Published on July 9th, 2014 | by Tina Casey


New Energy Storage Demo Rides On Pacific Northwest Winds

July 9th, 2014 by  

Three Washington State utilities with big investments in wind power have just signed on to a new $14.3 million energy storage and smart grid demonstration project. The end payoff will be further proof that wind power and other intermittent forms of energy can be integrated into a utility scale electricity provider while keeping up a steady stream of reliable, durable power.

The news comes fresh on the heels of an announcement by Siemens, which has just hit the 10-gigawatt milestone for its wind power installations in the Americas. Considering the vast, as yet untapped offshore wind power resources in the US there’s plenty more where that came from.

energy storage flow battery

Flow battery courtesy of UET.

We Built These Energy Storage Demo Projects!

The new three-utility energy storage project is being spearheaded by our friends over at Pacific Northwest National Laboratory, which developed the vanadium flow batteries that will be used by two of the utilities. The $14.3 mil is being chipped in by Washington State, so group hug all you taxpayers out there.

Here’s the rundown on the three (for easy reference the links go to their wind power pages):

1. Avista Utilities will get $3.2 million for a project that combines a flow battery with a “smart campus” at Washington State University in Pullman. The utility will deploy its experience with smart grid tech funded in part by the US Department of Energy’s Smart Grid Investment program.

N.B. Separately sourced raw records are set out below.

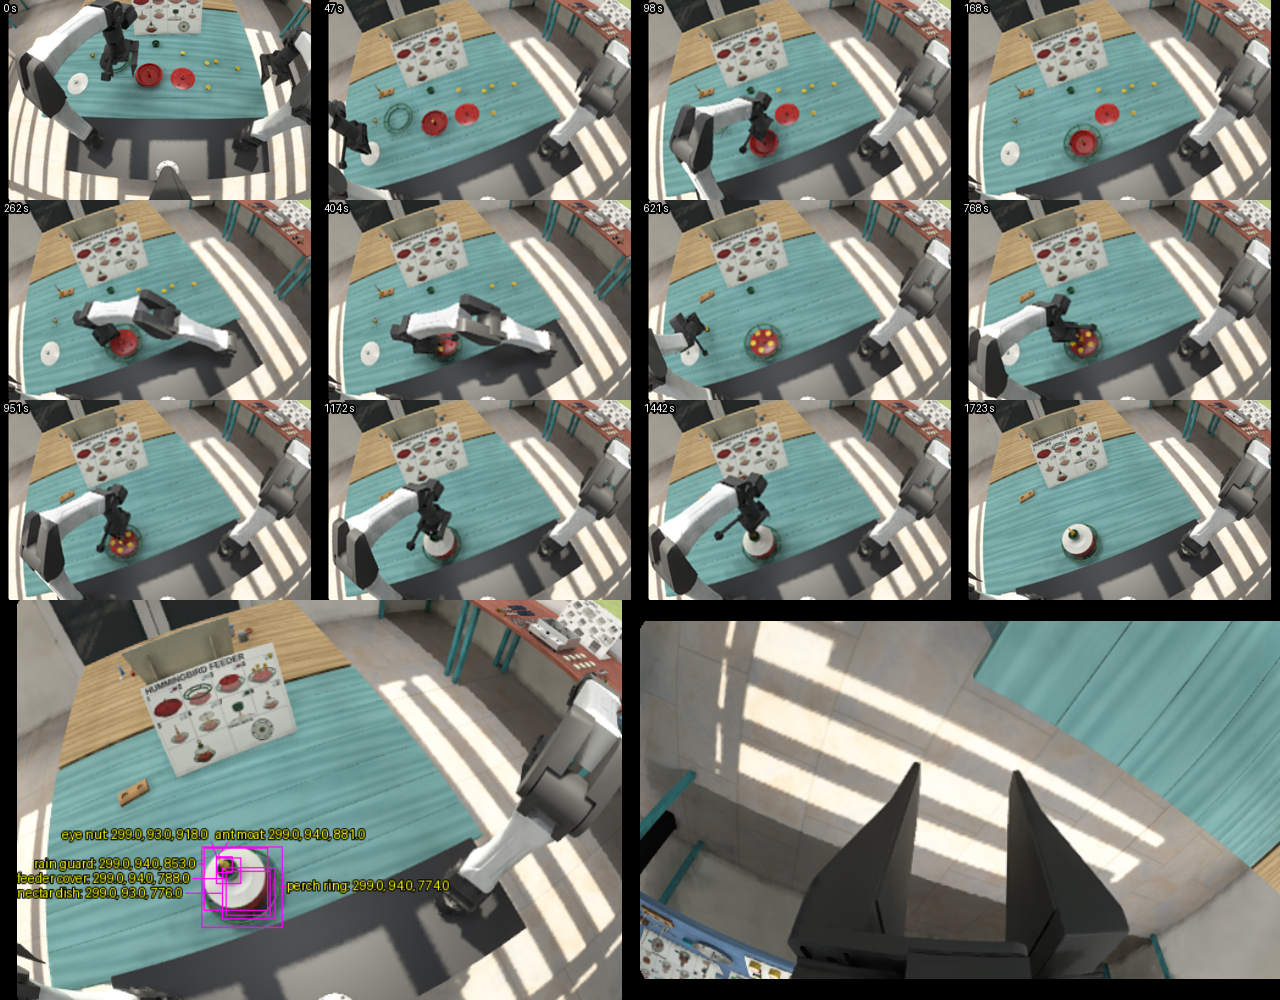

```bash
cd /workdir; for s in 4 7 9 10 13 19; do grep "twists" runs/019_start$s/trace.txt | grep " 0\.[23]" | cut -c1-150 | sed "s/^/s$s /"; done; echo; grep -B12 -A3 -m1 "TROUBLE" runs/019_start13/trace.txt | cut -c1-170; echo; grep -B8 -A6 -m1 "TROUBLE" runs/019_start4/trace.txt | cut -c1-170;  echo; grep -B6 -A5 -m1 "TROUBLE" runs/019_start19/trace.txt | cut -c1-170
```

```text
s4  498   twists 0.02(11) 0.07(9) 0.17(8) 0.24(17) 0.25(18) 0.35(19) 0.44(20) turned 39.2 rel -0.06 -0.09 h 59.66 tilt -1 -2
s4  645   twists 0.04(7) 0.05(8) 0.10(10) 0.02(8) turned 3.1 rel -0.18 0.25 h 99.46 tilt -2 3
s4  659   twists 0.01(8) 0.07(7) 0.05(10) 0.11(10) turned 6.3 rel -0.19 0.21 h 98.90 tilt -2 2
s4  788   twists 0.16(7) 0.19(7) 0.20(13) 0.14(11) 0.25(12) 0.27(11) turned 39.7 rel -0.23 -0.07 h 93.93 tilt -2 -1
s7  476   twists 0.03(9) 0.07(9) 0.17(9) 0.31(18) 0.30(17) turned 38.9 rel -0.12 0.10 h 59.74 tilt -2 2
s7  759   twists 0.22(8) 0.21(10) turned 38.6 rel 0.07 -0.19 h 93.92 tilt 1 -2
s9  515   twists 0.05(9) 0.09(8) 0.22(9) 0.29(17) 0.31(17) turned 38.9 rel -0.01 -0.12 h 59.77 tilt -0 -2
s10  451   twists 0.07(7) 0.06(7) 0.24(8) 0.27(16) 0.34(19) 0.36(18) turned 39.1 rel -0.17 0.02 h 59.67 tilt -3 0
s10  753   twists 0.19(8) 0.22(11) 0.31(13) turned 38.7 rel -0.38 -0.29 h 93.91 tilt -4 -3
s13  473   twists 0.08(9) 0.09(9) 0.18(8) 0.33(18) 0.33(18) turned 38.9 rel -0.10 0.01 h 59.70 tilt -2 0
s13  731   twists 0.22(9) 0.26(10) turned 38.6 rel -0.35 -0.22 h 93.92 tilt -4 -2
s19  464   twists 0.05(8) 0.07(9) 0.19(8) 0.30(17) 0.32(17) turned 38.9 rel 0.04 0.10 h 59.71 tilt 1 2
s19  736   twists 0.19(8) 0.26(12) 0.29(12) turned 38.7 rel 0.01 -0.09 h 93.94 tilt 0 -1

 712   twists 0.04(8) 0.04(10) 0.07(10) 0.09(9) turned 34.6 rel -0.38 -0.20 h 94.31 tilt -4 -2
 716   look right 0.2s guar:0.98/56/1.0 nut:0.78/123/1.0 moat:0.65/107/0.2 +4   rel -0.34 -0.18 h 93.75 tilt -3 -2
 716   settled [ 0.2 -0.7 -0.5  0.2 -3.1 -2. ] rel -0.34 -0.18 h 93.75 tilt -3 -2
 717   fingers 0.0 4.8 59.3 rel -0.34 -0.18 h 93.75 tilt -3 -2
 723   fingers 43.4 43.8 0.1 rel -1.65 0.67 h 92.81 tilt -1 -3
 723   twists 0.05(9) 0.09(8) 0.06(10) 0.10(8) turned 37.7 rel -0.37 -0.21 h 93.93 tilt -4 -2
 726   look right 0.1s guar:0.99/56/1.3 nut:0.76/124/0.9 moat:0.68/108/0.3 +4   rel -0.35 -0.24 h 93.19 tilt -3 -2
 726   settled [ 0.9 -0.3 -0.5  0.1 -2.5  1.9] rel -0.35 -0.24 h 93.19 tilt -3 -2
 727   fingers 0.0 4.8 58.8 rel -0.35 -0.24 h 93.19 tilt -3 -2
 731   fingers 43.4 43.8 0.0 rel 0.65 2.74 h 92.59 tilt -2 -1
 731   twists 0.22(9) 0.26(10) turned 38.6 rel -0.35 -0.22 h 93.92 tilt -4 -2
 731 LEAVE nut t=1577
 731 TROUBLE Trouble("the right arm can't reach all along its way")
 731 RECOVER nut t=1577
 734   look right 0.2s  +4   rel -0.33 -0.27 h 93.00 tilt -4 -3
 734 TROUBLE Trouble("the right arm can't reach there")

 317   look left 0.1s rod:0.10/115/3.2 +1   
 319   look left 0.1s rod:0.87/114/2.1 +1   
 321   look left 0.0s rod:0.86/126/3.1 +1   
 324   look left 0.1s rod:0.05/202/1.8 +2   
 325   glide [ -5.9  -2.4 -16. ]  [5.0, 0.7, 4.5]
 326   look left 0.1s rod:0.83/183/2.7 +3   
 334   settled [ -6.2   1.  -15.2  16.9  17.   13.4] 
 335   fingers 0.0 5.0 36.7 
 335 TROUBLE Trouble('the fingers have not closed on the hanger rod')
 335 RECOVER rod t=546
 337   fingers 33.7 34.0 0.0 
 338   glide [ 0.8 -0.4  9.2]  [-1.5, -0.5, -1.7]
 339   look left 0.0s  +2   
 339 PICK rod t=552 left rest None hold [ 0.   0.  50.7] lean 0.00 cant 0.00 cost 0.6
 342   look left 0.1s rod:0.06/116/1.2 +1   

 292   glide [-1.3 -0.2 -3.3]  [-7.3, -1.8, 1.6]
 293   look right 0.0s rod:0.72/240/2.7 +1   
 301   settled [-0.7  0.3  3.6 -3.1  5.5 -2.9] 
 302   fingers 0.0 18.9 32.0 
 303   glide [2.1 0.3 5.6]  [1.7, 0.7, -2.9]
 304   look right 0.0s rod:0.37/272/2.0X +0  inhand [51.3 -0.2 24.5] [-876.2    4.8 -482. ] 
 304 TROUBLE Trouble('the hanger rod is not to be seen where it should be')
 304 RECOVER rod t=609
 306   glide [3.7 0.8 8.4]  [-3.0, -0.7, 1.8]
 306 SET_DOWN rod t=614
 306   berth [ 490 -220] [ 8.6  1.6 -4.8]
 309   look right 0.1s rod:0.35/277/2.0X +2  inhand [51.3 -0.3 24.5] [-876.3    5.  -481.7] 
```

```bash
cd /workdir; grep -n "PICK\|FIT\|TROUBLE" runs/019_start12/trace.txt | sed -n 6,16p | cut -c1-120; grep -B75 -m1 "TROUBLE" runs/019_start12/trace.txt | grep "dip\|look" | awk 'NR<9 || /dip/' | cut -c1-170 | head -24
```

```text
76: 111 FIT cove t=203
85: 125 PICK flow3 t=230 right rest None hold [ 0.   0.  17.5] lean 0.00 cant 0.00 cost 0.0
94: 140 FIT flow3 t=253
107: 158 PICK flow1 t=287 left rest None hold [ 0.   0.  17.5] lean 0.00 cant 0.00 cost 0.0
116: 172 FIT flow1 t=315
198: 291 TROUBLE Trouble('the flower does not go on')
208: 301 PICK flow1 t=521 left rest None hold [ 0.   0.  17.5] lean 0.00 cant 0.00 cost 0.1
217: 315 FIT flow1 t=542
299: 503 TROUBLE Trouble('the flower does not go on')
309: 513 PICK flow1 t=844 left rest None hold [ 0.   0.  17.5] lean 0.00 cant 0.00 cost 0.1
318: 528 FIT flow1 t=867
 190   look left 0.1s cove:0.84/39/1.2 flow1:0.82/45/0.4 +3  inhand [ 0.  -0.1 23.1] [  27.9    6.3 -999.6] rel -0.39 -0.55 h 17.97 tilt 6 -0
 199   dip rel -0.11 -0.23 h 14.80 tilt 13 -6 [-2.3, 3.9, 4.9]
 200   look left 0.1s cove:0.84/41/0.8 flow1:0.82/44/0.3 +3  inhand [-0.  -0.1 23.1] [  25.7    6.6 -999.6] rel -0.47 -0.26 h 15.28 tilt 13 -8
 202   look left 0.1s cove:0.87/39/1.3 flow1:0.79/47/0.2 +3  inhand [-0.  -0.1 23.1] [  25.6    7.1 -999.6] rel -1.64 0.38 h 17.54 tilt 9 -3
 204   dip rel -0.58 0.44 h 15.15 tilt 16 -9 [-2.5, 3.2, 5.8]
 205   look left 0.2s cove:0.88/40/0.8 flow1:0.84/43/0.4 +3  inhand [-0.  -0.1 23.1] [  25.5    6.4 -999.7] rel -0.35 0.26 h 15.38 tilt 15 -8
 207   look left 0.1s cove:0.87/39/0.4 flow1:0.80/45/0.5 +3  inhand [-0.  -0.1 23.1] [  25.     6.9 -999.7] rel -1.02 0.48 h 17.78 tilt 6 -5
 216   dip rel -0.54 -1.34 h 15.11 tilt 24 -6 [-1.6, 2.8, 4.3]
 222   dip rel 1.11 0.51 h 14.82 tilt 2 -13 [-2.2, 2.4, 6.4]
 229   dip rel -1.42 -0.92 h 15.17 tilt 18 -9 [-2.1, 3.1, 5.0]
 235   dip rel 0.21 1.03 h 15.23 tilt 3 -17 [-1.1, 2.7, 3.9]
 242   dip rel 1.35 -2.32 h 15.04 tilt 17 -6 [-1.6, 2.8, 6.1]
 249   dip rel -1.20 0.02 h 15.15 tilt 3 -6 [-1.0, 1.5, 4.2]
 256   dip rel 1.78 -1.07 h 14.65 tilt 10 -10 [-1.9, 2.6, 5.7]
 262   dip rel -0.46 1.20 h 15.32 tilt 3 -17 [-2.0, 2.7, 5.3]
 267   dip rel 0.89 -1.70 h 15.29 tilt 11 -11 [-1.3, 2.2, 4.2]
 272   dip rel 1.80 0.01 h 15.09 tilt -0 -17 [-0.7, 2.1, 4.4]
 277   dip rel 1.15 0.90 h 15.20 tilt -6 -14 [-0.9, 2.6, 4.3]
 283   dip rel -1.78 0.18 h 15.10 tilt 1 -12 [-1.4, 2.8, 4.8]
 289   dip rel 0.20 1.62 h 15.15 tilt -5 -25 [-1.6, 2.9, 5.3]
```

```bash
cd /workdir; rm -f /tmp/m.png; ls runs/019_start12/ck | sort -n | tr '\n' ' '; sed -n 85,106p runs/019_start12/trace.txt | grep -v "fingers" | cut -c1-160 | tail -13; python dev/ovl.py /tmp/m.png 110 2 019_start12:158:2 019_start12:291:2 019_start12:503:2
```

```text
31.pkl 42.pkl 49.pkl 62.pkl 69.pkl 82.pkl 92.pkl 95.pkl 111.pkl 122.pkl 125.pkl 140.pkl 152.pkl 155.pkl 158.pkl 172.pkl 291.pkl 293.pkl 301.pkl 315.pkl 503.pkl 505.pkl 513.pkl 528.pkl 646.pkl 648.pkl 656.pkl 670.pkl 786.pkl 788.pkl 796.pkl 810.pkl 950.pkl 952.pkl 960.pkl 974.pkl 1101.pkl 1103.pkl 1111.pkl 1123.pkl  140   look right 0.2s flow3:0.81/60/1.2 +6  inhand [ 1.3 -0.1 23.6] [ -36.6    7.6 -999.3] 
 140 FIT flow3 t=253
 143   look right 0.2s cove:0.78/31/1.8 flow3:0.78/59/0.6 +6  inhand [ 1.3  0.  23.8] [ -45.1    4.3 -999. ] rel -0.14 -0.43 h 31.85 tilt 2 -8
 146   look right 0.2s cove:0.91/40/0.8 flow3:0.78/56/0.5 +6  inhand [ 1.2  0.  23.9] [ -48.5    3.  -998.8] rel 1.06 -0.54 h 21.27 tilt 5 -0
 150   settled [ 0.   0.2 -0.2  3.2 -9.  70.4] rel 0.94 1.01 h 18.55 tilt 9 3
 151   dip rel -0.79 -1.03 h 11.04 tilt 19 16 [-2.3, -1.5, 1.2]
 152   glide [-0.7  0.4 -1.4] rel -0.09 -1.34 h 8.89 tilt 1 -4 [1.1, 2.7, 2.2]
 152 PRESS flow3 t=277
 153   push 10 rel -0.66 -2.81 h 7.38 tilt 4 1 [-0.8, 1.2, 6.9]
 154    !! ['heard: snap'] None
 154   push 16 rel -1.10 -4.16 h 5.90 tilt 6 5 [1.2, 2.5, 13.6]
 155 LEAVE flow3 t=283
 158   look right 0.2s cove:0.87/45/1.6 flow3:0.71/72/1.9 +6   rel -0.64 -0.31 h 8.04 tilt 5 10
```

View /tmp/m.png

2. Puget Sound Energy gets $3.8 million for a lithium-ion battery project designed to provide some cost-benefit numbers for different sites in the utility’s territory.

3. Snohomish County Public Utility District No. 1 gets $7.3 million for a twofer: both a flow battery and a lithium-ion battery. Snohomish also has a Smart Grid Investment program grant under its belt.

Vanadium Flow Batteries For Advanced Energy Storage

We’ve been talking a lot about the advantages of flow batteries lately, and this is where the intermittent power source thing fits in.

Flow batteries store energy in the form of two liquids in separate tanks. To generate power you start pumping the liquids into a cell, but you keep them apart with a membrane (or an alternative system). Although still separate, the liquids interact to create an electrical current.

Because the liquids are kept separate, one key advantage of flow batteries is that they can remain idle for very long periods of time without losing their capacity to generate a current, yet they can be called into action quickly when needed.

As for the vandium angle, vanadium is a silvery transition metal commonly used in steel alloys. In solution, it can exist in four different states of oxidation, two of which can be deployed for use in flow batteries.

The use of a single element, rather than two, provides additional energy storage benefits for flow batteries, by simplifying the supply chain and buffering the system against damage if the two liquids accidentally come into contact with each other.

The vandium flow batteries used in the demo project are from the company UET, which is licensed to produce the technology specifically developed by Pacific Northwest National Laboratory to accommodate wind power.

Where’s The Vanadium?

We’ve brought the vanadium supply issue up before and it’s worth revisiting in light of the Energy Department’s push for vanadium based energy storage solutions.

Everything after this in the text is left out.